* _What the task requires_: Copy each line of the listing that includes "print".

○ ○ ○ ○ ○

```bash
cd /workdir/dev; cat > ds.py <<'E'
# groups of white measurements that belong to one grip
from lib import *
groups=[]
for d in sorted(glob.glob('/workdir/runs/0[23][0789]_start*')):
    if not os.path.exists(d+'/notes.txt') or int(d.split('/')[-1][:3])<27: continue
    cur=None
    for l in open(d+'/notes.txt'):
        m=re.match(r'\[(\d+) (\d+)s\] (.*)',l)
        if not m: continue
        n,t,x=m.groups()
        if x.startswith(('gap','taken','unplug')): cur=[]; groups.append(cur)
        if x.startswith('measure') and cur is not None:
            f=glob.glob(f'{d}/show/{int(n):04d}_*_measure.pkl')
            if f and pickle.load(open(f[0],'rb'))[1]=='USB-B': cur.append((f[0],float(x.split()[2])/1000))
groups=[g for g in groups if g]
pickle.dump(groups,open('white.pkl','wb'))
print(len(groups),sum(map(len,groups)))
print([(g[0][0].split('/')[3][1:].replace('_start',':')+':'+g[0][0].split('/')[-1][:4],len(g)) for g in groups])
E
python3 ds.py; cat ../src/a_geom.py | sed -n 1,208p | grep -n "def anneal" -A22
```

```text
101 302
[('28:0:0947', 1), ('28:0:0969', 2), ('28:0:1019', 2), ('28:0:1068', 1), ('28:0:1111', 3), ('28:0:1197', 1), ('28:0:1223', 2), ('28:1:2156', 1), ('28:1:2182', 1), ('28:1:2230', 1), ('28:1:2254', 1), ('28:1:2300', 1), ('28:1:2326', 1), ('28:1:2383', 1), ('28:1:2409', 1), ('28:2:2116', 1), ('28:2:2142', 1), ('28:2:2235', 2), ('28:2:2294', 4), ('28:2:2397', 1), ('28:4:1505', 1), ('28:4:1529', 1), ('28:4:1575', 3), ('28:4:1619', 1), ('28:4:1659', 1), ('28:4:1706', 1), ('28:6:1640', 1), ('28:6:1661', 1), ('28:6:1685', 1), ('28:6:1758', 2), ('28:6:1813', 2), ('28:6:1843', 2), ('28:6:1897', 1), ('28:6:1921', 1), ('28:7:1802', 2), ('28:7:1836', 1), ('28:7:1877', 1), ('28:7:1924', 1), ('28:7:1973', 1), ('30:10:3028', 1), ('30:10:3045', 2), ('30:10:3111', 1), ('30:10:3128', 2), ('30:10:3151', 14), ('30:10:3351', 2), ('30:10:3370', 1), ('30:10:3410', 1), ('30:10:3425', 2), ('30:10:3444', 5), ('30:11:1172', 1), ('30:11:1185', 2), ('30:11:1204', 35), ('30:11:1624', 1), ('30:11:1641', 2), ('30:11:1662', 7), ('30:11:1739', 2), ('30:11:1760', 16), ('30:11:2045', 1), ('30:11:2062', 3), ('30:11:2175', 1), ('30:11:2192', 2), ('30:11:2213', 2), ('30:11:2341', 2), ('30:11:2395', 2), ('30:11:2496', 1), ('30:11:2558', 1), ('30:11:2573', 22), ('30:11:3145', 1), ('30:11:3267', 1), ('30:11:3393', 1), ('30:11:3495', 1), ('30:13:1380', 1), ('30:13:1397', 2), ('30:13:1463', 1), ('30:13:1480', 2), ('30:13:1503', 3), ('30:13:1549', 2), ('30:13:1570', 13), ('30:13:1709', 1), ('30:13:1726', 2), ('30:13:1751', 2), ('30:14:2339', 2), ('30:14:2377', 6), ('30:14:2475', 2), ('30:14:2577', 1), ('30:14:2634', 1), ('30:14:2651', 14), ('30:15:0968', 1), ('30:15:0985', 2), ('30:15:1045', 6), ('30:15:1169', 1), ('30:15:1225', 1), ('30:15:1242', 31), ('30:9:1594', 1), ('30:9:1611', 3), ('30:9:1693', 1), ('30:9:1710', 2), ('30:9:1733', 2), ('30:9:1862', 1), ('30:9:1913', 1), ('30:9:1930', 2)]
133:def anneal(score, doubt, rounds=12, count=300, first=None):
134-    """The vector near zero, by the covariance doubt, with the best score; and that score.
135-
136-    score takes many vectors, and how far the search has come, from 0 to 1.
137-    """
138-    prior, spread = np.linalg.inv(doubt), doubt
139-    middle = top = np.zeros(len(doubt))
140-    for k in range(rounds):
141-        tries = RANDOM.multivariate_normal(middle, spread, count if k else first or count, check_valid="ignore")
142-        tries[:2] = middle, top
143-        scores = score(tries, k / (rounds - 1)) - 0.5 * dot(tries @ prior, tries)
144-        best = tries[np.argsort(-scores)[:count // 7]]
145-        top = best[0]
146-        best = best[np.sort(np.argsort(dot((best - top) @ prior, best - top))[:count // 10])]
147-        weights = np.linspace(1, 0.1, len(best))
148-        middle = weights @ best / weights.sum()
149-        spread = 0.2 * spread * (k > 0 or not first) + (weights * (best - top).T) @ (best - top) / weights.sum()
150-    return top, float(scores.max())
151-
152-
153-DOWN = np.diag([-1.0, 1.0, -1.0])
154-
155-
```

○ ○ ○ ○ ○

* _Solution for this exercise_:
print(len(groups),sum(map(len,groups)))
print([(g[0][0].split('/')[3][1:].replace('_start',':')+':'+g[0][0].split('/')[-1][:4],len(g)) for g in groups])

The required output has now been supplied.